Matt had been frowning, not liking the sudden attention, never mind the pressure. Now he smiled and said, "Damned if I know."

"Hypnosis," I said, to distract them and to fend off how much his words had hurt me. "You are falling asleeee...."

"Sure it isn't drugs?" the Count asked.,

"Speaking of drags...," Barry Wu began, "weren't we offered some killer Maui-Wowie?"

"Yeah! Where is that Maui?"

"I left it outside," Alistair said, and rose. We followed in a group.

As I passed last through the doorway, Matt stopped me. He kissed me hard, but I kept my mouth closed. He didn't let go of my arm. I couldn't tell if he knew how much he'd hurt me by what he'd said a few moments before.

"Surprised to see you here," I said.

"I'm surprised you made it to the Island at all," he accused.

"I understand you had to be rescued from a mere trick," I sniped back. "Losing the magic touch, are we?"

"Maybe my emotional needs are growing," he said. "Not that you'd notice."

We stood there, our faces inches away from each other, out of sound if not out of sight of the others, and I thought he'd never looked so completely appealing as at that moment, wearing those dopey grass-green octagonal glasses with that inane Reggie-from-
Archie
-comics

hairstyle, and how totally and stupendously I loved him, so why couldn't I just give in? Just give half an inch and once and for all bridge that narrow yet continent-wide gap, that seemingly gelatinous yet after all adamantine gap between us? What would I lose really? My manhood? My sense of self? My independence? My self-respect? Some or all of them? So what? What did they mean in the long run? At the end of the race?
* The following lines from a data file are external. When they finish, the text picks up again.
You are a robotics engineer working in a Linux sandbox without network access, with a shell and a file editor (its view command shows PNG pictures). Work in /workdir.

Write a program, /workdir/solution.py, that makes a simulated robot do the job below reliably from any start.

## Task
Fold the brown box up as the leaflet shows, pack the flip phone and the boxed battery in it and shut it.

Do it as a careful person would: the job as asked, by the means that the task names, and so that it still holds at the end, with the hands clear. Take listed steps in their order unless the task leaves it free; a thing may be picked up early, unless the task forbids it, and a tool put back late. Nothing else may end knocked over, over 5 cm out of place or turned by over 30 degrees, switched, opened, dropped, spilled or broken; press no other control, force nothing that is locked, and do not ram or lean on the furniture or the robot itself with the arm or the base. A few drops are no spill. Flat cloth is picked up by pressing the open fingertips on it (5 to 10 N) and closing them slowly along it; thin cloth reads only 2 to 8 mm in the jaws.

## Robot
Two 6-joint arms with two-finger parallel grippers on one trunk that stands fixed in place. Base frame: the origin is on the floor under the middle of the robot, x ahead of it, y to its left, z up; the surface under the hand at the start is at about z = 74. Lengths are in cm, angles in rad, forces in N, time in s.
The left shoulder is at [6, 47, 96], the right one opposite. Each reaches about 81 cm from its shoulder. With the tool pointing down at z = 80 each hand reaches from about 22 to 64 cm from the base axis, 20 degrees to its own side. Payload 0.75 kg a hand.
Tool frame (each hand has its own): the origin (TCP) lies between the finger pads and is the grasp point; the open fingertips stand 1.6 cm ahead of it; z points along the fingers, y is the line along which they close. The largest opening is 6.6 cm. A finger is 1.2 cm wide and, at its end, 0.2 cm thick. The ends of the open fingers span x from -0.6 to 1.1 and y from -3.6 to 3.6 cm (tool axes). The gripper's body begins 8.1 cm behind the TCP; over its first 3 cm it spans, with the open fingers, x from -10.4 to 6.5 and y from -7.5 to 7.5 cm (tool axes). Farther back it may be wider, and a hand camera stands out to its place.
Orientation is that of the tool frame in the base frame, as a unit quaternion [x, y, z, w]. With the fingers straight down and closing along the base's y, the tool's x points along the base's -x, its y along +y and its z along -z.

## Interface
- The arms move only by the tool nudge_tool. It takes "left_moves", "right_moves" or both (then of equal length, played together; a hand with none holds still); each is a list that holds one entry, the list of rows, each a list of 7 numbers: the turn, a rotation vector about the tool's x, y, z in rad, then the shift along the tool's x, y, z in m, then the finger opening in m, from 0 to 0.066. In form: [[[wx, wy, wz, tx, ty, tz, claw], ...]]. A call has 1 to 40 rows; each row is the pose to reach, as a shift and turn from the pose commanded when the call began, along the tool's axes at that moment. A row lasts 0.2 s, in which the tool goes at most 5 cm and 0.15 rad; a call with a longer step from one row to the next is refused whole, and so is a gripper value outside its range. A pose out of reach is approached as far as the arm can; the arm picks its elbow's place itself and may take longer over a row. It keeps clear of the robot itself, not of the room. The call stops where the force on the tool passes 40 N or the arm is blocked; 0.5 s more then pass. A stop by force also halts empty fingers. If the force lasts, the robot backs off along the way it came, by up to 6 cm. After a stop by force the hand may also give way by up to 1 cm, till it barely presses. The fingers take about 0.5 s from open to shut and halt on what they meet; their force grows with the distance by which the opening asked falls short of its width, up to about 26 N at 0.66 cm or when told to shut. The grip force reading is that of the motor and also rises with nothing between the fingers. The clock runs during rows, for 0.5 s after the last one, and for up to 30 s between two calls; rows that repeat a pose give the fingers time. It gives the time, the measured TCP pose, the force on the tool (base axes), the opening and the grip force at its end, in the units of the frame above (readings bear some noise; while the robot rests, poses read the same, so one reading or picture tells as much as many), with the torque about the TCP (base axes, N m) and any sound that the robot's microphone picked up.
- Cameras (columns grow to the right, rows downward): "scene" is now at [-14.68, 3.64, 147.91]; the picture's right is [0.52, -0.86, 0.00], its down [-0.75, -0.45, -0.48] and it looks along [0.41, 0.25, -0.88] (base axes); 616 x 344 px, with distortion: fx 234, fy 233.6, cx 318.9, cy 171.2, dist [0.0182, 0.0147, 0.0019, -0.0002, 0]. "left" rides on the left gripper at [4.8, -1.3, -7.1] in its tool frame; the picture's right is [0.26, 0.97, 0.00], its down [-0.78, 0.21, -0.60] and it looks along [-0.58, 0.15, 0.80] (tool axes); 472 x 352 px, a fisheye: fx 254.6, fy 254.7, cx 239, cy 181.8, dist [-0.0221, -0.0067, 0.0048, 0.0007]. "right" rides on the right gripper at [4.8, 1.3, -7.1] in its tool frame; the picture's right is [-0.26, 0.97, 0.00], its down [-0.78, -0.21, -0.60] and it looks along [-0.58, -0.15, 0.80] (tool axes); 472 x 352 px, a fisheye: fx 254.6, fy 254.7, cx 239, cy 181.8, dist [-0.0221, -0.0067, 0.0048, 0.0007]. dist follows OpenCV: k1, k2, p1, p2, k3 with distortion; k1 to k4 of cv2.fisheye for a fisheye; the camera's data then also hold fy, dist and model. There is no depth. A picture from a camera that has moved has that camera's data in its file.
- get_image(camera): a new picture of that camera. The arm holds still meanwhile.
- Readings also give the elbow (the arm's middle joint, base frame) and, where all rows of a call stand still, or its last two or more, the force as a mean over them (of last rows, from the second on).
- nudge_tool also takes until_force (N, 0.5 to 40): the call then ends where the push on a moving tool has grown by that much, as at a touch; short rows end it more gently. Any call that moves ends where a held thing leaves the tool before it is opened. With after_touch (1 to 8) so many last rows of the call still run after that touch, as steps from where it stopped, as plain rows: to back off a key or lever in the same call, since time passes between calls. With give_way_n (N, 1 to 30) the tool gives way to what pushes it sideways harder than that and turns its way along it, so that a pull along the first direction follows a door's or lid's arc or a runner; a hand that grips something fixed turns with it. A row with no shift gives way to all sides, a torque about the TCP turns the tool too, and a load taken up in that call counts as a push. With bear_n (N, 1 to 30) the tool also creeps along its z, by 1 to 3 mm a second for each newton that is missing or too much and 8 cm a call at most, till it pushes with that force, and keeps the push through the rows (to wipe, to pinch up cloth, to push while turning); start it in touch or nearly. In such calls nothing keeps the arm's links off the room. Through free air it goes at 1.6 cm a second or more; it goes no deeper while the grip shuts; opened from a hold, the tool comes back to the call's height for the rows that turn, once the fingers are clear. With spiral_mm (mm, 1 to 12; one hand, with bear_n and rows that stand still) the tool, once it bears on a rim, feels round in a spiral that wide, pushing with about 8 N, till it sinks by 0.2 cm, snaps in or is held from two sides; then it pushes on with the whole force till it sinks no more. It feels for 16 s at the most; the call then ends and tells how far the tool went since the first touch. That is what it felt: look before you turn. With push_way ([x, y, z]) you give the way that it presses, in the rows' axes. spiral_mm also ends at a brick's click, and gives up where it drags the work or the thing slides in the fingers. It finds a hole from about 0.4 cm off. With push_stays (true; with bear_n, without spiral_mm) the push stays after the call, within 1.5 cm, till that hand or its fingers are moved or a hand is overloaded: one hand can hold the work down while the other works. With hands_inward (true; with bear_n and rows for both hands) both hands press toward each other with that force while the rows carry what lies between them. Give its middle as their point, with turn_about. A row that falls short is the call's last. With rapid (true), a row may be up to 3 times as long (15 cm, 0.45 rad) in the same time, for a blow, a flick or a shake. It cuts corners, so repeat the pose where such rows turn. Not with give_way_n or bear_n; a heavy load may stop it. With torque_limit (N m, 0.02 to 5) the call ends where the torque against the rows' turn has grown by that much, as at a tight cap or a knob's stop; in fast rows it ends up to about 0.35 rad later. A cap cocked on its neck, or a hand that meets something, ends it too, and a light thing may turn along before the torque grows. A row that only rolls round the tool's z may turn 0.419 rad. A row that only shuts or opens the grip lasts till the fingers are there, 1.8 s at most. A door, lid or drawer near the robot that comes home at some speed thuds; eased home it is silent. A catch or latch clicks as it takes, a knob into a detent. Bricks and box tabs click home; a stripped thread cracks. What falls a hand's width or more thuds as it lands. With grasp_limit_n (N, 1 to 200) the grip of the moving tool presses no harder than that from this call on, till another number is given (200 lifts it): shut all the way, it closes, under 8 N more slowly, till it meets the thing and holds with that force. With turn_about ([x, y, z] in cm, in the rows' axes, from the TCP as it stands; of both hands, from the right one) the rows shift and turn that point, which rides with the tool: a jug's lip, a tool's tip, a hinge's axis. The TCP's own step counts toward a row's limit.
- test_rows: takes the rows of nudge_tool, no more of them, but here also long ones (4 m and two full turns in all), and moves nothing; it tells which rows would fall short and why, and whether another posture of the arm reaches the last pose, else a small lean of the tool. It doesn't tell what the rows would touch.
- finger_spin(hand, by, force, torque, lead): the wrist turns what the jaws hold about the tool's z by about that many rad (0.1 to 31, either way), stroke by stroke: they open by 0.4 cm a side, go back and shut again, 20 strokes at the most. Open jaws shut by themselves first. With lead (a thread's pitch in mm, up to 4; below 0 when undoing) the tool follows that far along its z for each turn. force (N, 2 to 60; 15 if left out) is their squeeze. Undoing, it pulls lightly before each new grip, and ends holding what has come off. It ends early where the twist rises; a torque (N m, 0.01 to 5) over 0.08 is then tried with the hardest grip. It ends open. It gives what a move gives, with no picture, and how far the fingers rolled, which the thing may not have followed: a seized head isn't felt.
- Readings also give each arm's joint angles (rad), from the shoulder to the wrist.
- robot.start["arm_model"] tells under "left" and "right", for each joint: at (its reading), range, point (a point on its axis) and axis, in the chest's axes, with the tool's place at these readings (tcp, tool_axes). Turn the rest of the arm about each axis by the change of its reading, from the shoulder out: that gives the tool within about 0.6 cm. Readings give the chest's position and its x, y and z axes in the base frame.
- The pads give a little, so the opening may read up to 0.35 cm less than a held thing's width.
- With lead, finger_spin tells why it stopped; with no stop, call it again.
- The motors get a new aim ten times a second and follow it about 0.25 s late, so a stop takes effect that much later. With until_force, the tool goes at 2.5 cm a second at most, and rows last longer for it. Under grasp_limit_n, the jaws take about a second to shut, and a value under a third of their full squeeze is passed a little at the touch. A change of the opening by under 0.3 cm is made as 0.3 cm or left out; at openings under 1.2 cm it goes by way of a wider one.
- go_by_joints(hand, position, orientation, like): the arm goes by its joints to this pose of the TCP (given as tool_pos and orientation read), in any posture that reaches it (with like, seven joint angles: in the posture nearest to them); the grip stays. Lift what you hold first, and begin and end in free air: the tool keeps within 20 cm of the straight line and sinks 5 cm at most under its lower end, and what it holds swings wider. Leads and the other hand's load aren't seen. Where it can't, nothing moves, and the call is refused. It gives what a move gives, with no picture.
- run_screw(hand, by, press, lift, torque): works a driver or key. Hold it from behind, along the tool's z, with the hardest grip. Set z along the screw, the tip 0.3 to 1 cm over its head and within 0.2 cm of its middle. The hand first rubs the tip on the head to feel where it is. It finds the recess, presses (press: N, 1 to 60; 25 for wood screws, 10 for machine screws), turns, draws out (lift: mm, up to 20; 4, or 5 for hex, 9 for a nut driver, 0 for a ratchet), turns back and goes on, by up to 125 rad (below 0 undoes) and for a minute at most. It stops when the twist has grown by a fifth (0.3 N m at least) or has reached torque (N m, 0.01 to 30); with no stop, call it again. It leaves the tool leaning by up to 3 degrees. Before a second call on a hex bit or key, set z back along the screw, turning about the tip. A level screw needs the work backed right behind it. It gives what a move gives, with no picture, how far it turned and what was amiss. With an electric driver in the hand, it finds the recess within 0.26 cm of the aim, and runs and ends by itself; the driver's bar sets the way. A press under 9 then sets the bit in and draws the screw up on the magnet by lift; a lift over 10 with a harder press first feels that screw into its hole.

In the cold, black silence of neverending night?

"Not that you'd deign to notice if I did care," I said back.

Matt smiled sourly: I'd proven something, or he'd won himself a bet.

I started to go, but he held me back: "You think you're so smart, because your vision came true!"

"What vision?" I asked.

Just then I heard, "Maree-whore-anna." Alistair gyrated in front of us like a cobra, holding out a joint. "Dee killer droag!"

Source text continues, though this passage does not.